Nominated for a clinical excellence award that required an exemplar, I had to submit a written account of a clinical interaction in which I, as a nurse, made a difference in a patient's life. That set me to thinking, really examining my career as a home care nurse. What do I do that makes a difference in someone's life?
Once, or maybe twice, I may have actually saved a life. Most of the time, I make a patient more comfortable, or help their return to whatever optimal state of health they can enjoy. More often than not, I make patients more uncomfortable with diet teaching that borders on preaching, wound care that is rarely a fun way to start the day, or my insistence that they must participate in their recovery because I cannot do it for them. But I always try to bring them a smile, friendliness and an attitude that I care.
Recently I stopped at the home care agency office where a woman introduced herself as Donna, the new nurse.
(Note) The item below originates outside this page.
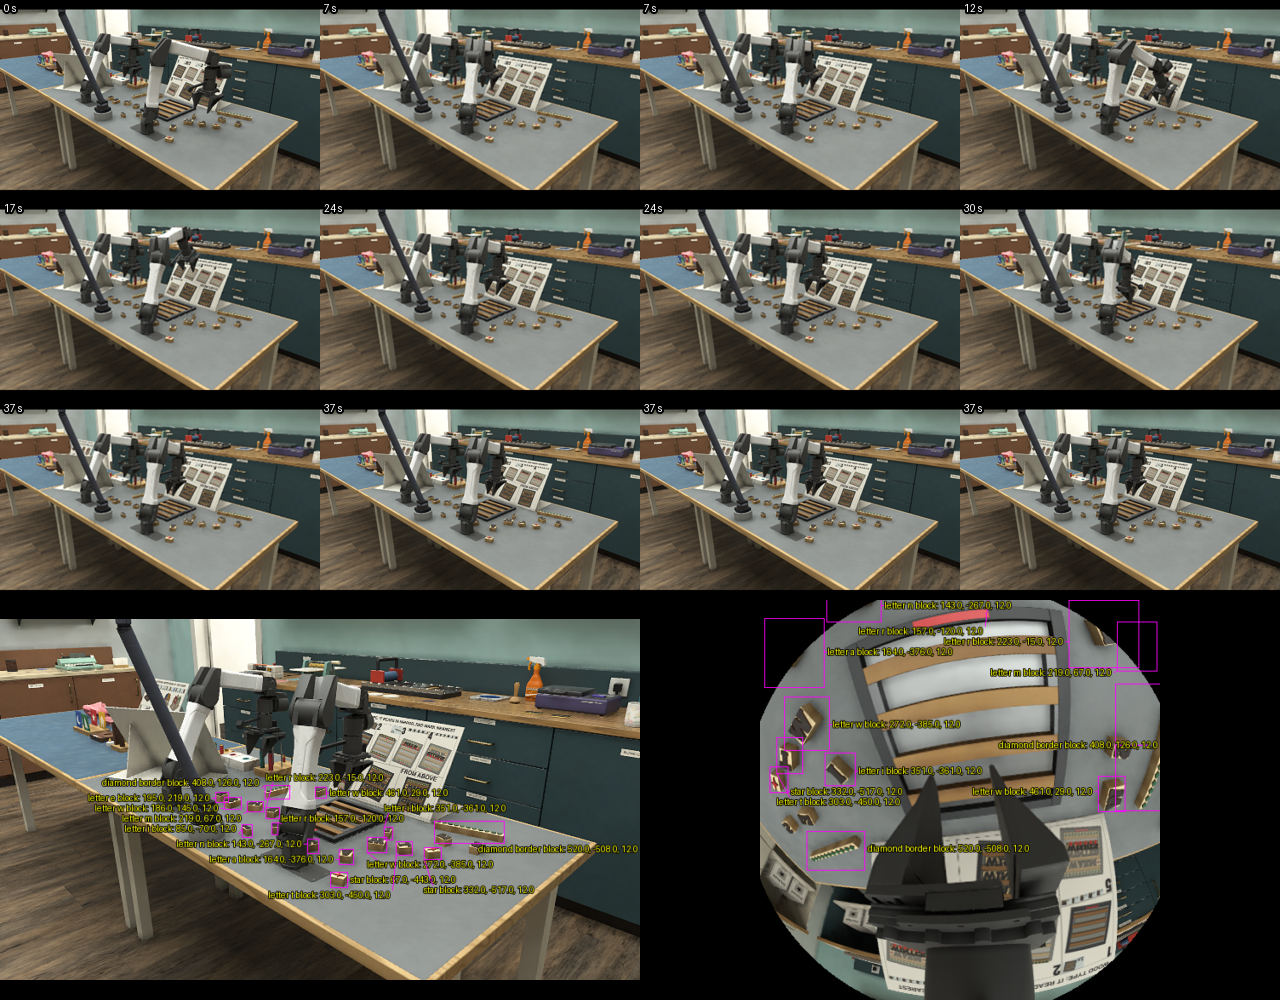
I replied, I'm an old nurse. How true that is! I am an old nurse. It's been thirty-nine years since I waited impatiently for Board results. There's got to be some joke: Old nurses never die, they just keep on...whatever. I can't even think up a quick or funny punch line. What do old nurses do?
The answer goes back more than forty years to why I became a nurse, and then begs an even greater question. How can an eighteen-year-old even decide what she'll do for the rest of her life?
Somehow I knew then that I wanted to help people. And that's still what I want to do today. There are millions of ways to help people. Why nursing? After thirty-nine years, I can't answer that question. I certainly know why not nursing.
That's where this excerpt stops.